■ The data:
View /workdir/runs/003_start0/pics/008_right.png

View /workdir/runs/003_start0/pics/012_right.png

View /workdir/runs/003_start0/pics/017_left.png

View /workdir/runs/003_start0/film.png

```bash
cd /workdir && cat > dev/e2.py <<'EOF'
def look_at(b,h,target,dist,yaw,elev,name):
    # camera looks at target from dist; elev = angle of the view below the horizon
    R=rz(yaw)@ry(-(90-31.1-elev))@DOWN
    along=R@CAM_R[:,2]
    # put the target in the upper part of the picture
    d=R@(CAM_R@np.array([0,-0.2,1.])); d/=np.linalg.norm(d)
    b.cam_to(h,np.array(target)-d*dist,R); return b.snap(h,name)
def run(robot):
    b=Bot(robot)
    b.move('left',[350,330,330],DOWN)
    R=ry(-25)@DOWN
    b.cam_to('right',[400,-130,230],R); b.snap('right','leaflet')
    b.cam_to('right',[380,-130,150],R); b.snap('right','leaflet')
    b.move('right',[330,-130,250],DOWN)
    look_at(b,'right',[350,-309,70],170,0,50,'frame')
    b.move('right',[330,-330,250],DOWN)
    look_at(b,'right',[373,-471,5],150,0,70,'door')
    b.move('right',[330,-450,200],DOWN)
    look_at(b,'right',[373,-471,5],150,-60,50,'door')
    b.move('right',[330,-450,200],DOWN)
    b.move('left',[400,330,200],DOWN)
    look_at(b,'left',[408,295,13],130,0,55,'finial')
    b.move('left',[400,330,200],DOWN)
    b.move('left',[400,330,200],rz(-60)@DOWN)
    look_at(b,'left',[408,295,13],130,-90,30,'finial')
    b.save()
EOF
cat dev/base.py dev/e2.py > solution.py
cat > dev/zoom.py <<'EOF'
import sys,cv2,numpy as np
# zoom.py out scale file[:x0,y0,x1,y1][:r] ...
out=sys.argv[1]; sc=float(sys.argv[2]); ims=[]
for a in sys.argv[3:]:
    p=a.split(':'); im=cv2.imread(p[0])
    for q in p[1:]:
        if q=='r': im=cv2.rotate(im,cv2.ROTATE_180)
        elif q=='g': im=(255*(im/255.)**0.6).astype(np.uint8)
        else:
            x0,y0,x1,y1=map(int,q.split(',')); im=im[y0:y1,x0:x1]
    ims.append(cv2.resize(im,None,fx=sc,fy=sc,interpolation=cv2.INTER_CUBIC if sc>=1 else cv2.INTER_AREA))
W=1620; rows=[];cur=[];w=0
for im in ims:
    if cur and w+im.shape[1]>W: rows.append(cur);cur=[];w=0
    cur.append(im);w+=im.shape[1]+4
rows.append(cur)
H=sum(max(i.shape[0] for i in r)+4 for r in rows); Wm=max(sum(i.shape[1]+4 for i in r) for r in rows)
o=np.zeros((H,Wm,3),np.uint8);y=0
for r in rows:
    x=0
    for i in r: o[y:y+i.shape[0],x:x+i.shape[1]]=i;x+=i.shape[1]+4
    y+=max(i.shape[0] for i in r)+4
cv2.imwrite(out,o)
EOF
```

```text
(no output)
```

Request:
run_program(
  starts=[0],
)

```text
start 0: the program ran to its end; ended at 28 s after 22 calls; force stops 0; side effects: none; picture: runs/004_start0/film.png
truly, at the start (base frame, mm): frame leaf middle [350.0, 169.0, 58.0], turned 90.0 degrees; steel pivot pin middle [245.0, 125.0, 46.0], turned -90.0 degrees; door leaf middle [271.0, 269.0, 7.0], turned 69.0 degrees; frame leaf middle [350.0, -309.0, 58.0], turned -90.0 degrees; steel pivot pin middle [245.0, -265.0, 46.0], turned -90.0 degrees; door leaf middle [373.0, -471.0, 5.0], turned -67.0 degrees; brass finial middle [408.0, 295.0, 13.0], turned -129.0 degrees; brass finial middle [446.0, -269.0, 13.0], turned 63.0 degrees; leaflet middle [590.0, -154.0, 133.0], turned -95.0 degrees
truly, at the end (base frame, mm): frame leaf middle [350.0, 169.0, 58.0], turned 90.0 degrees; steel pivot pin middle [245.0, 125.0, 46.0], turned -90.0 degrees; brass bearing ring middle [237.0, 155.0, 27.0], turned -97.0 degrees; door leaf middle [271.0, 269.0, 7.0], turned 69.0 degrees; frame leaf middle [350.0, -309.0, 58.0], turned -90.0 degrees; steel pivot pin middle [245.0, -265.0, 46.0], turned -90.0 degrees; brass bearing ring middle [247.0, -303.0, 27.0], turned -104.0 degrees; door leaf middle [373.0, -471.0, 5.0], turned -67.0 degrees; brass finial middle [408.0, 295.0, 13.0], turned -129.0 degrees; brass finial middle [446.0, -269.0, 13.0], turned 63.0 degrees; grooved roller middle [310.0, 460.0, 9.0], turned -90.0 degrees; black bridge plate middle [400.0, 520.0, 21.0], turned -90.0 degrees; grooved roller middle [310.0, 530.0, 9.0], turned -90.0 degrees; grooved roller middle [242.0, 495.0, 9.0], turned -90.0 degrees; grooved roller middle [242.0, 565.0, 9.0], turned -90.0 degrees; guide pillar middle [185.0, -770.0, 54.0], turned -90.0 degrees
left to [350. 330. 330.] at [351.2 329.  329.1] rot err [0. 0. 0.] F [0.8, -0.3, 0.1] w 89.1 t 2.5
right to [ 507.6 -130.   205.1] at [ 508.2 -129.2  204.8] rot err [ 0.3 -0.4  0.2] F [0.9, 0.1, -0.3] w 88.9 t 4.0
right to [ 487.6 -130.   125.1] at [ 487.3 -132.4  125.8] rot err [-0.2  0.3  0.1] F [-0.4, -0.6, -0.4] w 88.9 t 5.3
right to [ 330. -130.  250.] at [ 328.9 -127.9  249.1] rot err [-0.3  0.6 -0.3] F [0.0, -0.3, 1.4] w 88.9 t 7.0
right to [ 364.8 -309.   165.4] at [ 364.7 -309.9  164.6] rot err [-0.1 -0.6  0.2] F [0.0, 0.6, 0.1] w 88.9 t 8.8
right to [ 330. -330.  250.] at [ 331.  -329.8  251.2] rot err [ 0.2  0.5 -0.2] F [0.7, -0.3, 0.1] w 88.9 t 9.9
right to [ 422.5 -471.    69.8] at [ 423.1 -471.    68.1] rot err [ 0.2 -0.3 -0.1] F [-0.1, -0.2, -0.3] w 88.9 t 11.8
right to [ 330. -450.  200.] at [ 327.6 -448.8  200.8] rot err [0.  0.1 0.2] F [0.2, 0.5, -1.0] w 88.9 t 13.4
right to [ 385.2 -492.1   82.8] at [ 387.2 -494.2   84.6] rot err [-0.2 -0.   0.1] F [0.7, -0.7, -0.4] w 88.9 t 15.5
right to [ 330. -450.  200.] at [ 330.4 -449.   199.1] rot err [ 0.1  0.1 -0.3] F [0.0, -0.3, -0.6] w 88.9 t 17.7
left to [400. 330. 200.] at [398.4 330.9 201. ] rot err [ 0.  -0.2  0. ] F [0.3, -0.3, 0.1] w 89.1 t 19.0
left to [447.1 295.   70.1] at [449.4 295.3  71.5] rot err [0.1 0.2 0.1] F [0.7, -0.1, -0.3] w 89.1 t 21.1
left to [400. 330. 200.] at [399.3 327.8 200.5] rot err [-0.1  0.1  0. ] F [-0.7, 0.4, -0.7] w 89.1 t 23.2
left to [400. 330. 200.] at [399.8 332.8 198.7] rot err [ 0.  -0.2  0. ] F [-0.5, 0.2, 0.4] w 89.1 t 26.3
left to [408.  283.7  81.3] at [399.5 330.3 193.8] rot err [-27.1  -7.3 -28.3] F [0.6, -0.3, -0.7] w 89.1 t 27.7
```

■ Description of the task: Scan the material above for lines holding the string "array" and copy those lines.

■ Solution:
    d=R@(CAM_R@np.array([0,-0.2,1.])); d/=np.linalg.norm(d)
    b.cam_to(h,np.array(target)-d*dist,R); return b.snap(h,name)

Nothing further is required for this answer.